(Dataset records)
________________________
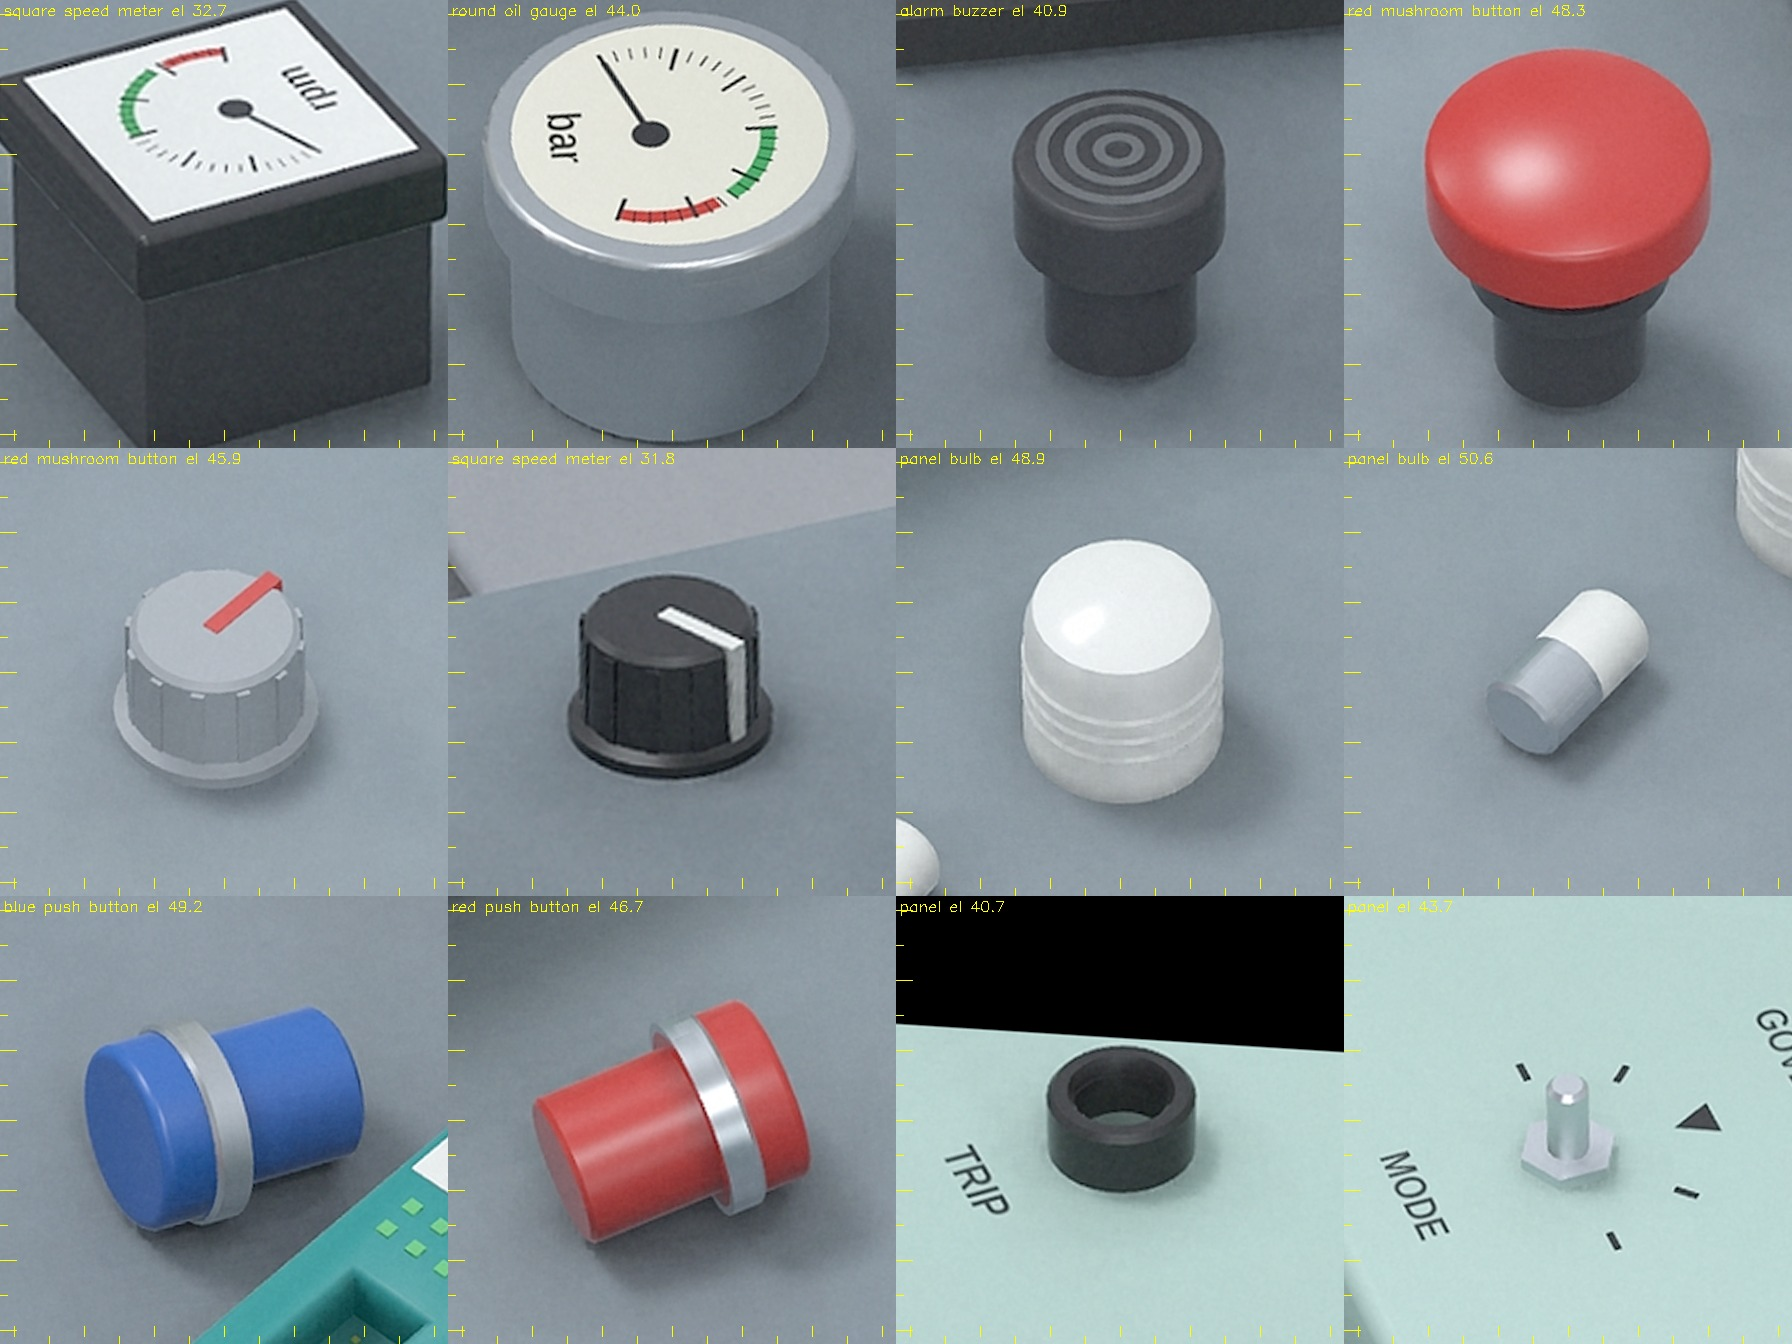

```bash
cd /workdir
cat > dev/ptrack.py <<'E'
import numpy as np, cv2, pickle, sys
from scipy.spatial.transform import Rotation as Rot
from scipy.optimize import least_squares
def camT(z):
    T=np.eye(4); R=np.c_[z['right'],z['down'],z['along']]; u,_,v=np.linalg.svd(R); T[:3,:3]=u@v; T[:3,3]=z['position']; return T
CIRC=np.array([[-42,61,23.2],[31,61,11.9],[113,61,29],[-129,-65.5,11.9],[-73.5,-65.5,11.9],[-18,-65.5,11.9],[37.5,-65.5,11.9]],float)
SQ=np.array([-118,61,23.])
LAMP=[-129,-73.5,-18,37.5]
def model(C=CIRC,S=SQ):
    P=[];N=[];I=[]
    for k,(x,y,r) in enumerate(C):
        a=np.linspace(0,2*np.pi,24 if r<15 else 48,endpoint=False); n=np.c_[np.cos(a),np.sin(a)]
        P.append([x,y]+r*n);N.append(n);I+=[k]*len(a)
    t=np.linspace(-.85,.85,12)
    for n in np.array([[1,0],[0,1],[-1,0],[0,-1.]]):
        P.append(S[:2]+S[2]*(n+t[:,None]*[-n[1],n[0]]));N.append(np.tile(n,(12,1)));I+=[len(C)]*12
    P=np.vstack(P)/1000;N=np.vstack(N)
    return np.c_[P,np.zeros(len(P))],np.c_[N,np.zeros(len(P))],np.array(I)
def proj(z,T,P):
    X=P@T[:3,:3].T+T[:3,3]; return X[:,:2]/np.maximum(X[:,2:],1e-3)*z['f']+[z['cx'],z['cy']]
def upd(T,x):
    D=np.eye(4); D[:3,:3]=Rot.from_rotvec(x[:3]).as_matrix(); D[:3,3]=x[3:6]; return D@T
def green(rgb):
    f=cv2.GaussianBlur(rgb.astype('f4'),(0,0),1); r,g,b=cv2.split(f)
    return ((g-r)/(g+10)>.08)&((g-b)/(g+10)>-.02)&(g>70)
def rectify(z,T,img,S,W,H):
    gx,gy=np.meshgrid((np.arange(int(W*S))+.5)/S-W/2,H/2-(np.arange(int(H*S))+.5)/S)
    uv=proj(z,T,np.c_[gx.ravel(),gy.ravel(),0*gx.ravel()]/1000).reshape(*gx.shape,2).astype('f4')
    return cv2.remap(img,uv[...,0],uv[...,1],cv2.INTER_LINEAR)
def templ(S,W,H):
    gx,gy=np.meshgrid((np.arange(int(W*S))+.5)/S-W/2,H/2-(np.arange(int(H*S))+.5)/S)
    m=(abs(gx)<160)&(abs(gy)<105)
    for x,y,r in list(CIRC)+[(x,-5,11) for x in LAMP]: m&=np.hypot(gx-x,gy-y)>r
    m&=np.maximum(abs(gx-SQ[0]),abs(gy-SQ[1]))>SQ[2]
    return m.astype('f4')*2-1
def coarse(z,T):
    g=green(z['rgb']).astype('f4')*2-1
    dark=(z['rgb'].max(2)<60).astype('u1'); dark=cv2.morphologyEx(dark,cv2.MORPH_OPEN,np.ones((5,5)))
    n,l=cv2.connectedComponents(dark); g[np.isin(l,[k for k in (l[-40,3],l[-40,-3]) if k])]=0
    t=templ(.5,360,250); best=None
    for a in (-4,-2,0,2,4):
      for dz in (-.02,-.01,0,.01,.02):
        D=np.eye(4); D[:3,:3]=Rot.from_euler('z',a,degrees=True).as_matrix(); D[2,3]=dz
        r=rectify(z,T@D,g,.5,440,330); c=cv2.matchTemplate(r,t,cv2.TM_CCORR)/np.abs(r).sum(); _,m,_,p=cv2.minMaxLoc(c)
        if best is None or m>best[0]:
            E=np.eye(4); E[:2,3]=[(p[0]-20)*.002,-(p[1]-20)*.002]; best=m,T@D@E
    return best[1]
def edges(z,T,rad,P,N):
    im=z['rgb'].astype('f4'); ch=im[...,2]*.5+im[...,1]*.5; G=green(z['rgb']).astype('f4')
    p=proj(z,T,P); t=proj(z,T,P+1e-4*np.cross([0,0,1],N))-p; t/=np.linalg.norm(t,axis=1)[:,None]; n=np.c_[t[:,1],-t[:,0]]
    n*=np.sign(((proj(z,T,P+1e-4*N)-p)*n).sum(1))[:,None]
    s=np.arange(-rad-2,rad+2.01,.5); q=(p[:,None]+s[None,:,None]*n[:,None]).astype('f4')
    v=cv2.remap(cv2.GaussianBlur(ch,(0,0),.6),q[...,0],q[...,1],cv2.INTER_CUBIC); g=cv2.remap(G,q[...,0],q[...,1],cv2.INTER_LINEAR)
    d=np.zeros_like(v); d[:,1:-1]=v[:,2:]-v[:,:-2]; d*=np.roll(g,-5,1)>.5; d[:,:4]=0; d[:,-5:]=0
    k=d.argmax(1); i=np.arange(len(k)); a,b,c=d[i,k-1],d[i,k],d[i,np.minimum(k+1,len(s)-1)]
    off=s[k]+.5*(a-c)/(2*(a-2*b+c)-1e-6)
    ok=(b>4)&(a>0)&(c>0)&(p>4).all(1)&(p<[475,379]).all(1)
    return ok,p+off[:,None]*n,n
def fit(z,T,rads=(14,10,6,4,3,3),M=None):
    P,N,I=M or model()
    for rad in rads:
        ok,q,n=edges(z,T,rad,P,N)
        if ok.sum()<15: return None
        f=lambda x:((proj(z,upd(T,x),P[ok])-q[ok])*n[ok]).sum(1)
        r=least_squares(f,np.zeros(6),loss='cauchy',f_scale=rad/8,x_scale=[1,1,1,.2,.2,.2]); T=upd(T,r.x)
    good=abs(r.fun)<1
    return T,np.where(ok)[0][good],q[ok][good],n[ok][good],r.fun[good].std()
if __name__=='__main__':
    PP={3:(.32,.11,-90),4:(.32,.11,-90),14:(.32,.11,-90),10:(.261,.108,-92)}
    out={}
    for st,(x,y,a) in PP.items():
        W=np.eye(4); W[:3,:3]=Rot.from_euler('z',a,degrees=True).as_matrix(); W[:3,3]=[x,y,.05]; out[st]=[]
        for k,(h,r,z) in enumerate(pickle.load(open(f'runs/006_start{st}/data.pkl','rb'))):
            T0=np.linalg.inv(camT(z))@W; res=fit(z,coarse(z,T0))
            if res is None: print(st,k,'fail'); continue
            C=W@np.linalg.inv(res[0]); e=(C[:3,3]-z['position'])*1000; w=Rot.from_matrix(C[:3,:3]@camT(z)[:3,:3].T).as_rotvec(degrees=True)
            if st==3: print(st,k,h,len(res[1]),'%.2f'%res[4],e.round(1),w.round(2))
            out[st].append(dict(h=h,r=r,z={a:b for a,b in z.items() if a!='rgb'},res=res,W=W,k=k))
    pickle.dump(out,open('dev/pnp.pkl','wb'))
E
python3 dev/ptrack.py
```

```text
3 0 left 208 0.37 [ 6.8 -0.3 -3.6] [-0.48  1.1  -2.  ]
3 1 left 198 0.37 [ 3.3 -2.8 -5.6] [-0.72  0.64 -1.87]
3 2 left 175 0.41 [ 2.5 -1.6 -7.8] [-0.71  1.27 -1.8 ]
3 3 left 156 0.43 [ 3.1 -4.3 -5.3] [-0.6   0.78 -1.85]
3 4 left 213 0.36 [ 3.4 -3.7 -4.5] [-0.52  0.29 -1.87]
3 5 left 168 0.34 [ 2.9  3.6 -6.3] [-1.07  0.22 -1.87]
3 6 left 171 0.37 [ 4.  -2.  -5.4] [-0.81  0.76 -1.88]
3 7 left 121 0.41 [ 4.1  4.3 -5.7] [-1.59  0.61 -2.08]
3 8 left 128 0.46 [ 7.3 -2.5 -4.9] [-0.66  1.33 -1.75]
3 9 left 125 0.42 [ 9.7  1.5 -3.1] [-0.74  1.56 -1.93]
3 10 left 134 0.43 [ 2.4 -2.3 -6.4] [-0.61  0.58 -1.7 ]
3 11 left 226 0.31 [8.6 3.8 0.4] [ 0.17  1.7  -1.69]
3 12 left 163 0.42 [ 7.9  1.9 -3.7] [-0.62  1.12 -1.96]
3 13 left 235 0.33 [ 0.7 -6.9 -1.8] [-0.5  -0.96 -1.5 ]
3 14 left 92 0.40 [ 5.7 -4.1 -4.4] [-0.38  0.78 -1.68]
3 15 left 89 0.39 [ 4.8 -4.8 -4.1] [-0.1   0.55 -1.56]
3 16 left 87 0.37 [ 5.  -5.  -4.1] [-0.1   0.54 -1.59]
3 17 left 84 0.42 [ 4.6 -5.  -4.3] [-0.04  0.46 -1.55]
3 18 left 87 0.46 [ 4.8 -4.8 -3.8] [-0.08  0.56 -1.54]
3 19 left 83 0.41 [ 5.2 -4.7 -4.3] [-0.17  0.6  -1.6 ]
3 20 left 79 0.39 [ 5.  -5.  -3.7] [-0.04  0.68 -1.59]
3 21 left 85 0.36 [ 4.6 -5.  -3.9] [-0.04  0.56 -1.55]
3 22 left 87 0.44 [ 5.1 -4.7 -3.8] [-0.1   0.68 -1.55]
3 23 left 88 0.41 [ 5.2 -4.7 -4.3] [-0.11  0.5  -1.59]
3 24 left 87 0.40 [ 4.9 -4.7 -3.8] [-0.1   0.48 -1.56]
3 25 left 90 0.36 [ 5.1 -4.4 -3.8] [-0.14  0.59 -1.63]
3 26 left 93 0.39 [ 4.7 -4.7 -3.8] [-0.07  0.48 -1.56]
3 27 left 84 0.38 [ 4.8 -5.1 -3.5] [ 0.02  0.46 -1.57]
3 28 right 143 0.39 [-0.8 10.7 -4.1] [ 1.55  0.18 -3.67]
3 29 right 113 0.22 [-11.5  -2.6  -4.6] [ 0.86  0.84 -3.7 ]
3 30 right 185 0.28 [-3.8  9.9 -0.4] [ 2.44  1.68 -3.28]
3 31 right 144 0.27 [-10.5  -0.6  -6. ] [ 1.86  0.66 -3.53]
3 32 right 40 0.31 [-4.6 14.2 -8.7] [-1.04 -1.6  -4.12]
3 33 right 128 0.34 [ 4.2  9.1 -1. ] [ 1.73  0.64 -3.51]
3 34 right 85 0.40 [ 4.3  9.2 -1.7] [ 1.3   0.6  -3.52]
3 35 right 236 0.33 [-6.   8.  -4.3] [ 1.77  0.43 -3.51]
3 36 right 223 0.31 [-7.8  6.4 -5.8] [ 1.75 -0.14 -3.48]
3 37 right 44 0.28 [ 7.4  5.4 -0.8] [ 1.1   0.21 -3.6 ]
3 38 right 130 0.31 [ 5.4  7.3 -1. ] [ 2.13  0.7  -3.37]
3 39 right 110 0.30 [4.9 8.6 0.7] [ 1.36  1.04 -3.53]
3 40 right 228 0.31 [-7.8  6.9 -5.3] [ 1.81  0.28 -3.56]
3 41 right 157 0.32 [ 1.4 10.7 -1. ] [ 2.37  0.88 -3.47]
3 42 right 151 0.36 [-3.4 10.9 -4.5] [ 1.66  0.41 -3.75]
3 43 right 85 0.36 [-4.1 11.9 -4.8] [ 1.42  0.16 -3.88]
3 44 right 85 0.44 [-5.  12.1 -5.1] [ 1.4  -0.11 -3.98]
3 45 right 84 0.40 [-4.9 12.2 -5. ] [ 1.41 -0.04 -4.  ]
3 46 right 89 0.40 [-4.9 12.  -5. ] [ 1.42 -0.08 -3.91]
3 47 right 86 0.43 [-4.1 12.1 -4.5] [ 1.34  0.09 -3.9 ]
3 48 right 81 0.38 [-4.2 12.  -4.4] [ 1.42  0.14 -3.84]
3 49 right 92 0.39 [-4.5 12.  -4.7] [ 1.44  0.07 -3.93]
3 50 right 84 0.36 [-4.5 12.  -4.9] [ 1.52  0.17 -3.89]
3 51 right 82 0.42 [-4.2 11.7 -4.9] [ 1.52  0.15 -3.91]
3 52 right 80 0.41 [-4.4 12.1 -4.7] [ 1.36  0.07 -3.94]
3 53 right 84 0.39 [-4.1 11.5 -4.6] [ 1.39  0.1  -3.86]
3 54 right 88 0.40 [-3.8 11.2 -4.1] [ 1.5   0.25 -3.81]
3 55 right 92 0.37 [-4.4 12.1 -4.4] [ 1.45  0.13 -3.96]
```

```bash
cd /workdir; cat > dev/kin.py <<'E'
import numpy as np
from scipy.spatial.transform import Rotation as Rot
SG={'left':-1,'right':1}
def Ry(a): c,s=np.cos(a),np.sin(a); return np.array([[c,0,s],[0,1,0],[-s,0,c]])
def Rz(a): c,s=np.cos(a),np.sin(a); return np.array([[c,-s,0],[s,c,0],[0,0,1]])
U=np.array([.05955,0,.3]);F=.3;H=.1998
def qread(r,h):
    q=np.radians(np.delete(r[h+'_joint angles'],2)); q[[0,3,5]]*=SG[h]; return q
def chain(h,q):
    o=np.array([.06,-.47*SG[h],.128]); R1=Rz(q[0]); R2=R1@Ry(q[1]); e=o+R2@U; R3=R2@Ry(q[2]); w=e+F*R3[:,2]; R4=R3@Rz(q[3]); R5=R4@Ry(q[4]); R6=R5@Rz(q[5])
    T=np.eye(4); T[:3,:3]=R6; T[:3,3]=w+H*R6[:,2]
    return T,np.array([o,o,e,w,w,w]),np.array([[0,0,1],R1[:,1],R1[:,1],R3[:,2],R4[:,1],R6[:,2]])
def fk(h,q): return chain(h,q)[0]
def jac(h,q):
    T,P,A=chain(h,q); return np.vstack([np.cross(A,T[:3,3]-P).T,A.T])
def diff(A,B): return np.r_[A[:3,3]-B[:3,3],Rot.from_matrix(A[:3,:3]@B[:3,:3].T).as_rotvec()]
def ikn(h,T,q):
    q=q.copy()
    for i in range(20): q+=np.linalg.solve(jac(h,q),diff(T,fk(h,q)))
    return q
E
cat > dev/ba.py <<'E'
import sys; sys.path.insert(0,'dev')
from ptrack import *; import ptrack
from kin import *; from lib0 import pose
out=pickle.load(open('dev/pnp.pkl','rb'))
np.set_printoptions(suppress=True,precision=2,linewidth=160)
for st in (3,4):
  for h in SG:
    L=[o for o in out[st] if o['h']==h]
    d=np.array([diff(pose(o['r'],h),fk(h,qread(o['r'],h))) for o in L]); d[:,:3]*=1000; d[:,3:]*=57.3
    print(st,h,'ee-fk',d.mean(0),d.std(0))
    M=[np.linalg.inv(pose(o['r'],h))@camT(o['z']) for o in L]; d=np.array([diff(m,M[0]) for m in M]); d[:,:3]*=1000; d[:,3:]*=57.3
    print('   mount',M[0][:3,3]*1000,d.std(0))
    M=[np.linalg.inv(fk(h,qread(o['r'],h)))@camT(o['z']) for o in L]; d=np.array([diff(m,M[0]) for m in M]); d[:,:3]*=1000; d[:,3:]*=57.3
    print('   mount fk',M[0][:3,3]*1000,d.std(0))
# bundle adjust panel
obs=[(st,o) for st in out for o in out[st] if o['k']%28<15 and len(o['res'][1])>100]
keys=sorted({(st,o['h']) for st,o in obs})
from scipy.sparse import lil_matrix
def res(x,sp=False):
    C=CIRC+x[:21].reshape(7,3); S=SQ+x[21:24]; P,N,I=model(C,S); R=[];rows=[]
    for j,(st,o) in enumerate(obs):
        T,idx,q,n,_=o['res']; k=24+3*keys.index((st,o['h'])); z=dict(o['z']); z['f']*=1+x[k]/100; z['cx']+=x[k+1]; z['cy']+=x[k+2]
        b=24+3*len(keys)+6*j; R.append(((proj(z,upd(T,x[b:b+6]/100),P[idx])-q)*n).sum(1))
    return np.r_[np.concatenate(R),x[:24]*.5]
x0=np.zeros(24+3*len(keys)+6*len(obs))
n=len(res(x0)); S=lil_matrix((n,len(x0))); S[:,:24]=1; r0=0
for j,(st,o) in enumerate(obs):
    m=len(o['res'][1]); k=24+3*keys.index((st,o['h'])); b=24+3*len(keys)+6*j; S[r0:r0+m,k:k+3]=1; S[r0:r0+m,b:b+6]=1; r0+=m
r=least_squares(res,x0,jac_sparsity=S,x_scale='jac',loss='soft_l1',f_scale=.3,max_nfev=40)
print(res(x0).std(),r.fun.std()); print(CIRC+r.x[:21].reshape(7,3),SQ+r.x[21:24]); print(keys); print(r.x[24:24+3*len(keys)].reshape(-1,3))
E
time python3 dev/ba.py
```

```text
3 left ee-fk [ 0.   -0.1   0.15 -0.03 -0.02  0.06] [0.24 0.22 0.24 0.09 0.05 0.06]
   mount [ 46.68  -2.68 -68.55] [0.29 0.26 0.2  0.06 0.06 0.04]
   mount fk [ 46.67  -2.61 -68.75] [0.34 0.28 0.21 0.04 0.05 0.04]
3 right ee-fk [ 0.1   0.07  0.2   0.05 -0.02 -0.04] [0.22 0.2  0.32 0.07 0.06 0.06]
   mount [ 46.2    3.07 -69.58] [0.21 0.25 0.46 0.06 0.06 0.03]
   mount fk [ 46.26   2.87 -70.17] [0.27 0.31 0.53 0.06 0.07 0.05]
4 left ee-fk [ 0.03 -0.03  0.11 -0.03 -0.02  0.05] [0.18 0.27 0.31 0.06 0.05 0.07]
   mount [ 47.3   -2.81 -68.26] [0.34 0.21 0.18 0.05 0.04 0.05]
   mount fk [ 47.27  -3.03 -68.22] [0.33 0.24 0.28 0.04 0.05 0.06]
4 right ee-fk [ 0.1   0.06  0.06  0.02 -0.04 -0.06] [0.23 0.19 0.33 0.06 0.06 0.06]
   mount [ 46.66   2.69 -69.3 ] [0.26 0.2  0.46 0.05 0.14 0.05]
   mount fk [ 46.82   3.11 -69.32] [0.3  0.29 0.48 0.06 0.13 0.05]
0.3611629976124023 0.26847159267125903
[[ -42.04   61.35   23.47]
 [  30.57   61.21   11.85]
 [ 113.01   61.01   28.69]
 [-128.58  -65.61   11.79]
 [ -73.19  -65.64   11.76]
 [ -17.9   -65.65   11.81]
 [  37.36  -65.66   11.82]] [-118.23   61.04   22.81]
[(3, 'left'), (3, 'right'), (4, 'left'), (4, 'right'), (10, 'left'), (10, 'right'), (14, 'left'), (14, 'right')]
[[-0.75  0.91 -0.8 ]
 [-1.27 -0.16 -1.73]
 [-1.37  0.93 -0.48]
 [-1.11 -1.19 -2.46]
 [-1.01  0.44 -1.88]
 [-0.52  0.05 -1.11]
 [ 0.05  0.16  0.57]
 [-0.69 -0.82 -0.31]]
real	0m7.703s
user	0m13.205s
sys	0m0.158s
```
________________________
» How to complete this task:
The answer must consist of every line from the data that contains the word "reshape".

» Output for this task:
    uv=proj(z,T,np.c_[gx.ravel(),gy.ravel(),0*gx.ravel()]/1000).reshape(*gx.shape,2).astype('f4')
    C=CIRC+x[:21].reshape(7,3); S=SQ+x[21:24]; P,N,I=model(C,S); R=[];rows=[]
print(res(x0).std(),r.fun.std()); print(CIRC+r.x[:21].reshape(7,3),SQ+r.x[21:24]); print(keys); print(r.x[24:24+3*len(keys)].reshape(-1,3))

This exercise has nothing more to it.